Es gibt Kirchenlieder, die uns mit ihrem Text und Klang in fremde und vergangene Welten entführen – und gerade deshalb verzaubern können. Ein archaisches „Christ ist erstanden … Kyrieleis“ verankert jedes Osterfest neu im Glauben unserer Vorfahren und bringt die Kirche als Jahrhunderte übergreifende Zeugenschaft zum klingen. Und dann gibt es Lieder, die uns ganz in der Gegenwart treffen. Weil sie die Zerbrechlichkeit des Glauben-Wollens in dieser Zeit kennen. Weil sie den Schmerz des Nicht-Glauben-Könnens nicht verheimlichen und erst dadurch echte Glaubenslieder sind.
Zu den wertvollsten Vertretern dieses Gegenwartsrepertoires zählen die Dichtungen des niederländischen Theologen Hubertus Gerardus Josephus Henricus Oosterhuis, genannt Huub. Übertragungen seiner Lieder fanden seit den 60er‑Jahren auch in Deutschland begeisterten Anklang und trotz immer wieder aufkeimender Widerstände seitens der offiziellen Kirchenstellen Eingang in die Gesangbücher: Sechs Lieder aus seiner Feder wurden 2013 in den Stammteil des katholischen Gotteslob aufgenommen, darunter Herr, unser Herr, wie bist du zugegen (414), Ich steh vor dir mit leeren Händen, Herr (422) und So lang es Menschen gibt auf Erden (425). Im evangelischen Gesangbuch sind vier Lieder vertreten.

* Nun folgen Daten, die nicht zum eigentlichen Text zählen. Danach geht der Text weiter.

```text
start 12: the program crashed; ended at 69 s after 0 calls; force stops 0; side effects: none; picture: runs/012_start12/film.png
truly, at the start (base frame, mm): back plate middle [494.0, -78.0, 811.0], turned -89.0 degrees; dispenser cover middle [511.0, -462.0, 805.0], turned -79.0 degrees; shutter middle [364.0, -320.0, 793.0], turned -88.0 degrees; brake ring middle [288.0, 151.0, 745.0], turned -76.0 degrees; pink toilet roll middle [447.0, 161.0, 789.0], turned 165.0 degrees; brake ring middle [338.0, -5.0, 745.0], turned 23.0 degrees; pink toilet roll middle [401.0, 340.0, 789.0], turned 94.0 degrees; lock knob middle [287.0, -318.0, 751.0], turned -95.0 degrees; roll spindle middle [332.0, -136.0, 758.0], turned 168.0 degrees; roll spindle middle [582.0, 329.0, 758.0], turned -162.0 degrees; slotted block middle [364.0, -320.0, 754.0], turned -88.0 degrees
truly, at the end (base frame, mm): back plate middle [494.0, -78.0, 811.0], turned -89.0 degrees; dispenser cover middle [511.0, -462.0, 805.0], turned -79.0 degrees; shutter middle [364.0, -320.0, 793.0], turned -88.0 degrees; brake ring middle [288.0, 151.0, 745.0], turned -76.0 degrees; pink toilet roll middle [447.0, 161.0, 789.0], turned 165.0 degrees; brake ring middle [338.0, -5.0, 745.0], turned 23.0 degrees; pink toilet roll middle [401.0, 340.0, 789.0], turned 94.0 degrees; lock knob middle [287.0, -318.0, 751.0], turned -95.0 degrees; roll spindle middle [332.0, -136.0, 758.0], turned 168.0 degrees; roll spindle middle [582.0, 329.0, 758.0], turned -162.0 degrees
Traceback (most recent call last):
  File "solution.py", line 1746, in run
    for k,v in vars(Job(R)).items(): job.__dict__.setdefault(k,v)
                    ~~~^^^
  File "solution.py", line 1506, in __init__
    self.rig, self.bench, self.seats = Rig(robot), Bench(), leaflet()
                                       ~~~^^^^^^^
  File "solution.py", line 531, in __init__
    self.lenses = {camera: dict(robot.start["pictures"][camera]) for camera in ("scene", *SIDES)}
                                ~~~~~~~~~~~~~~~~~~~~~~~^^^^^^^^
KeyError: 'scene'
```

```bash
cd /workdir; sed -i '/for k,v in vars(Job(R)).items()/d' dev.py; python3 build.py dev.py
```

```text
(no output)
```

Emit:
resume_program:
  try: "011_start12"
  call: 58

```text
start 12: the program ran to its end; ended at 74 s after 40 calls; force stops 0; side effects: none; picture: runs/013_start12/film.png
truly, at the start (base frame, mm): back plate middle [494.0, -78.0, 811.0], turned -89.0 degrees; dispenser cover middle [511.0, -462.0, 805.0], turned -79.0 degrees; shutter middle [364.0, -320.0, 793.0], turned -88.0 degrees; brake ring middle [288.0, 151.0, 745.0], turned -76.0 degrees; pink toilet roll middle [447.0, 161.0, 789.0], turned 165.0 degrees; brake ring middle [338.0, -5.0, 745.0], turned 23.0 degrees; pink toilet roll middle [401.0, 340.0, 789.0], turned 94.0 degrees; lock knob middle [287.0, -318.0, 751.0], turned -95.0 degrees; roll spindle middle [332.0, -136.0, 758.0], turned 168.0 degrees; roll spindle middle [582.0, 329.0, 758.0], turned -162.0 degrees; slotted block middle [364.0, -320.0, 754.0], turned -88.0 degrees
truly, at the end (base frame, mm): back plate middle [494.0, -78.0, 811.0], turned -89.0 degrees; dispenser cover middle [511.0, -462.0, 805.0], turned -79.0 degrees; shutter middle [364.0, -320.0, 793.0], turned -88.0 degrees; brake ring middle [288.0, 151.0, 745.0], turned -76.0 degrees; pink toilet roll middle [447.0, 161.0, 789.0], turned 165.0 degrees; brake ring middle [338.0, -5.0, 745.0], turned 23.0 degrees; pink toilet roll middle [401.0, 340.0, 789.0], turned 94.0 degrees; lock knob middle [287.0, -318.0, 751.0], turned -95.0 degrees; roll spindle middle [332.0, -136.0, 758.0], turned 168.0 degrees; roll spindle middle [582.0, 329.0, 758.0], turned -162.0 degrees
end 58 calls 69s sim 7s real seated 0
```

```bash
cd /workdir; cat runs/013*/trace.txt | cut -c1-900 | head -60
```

Oosterhuis wird 1933 in Amsterdam geboren und besucht das Gymnasium der Jesuiten. Nach dem Abitur wird er selbst Jesuit und 1964 zum Priester geweiht. Wegen seiner offenen Kritik am Pflichtzölibat gerät er jedoch schnell in Konflikt und wird aus dem Orden ausgeschlossen. Oosterhuis tritt daraufhin aus der Kirche aus, heiratet und versteht sich künftig als überkonfessioneller Theologe und Dichter. In der zuvor von ihm geleiteten Studentengemeinde, die sich ebenfalls von der katholischen Kirche löst, findet Oosterhuis den ökumenischen Nährboden für sein Schaffen.
Der Wille, den eigenen Weg vor Gott zu gehen, statt nur der Konvention zu entsprechen, ist tief in die Texte Oosterhuis eingesickert. Seine Lieder und Gebete zeichnen sich durch ihre lebensnahe Sprache und die starken, oft biblisch inspirierten Bilder aus. Mit seinem poetischen Feinsinn überführt Oosterhuis die biblischen Assoziationen aus ihrer religiösen Selbstverständlichkeit und verleiht ihnen neue Bedeutung. So wird der Gottesname, nach jüdischem Verständnis Garant göttlicher Gegenwart, zum Erfahrungsort seiner Abwesenheit: „Fremd wie dein Name sind mir deine Wege.“ Mit leeren Händen vor Gott zu stehen, ist für Oosterhuis kein Makel, sondern die aufrichtige Haltung eines Menschen unserer Zeit: „Von Zweifeln ist mein Leben übermannt,/mein Unvermögen hält mich ganz gefangen.“
In seinen Liedern erhält das Fragen Vorrang vor der theologischen Gewissheit – und damit der fragende Mensch Raum vor dem fraglichen Gott. Wer sich dieser Wirkung aussetzen möchte, dem sei insbesondere Oosterhuis’ kaum bekannte Litanei von der Gegenwart Gottes in der wundervollen Übertragung von Lothar Zenetti (GL 557) empfohlen. Getragen von der sich langsam emporwindenden Melodie rechnet und rechtet dieser Text mit dem Ewigen: „Komm, sei uns nahe, damit wir leben./Oder bist du, o Gott, kein Gott der Menschen?“
Am Ostersonntag starb Osterhuis im Kreis seiner Familie in Amsterdam. Möge ihn Gott nun empfangen in dem „Land, das keine Grenzen kennt“.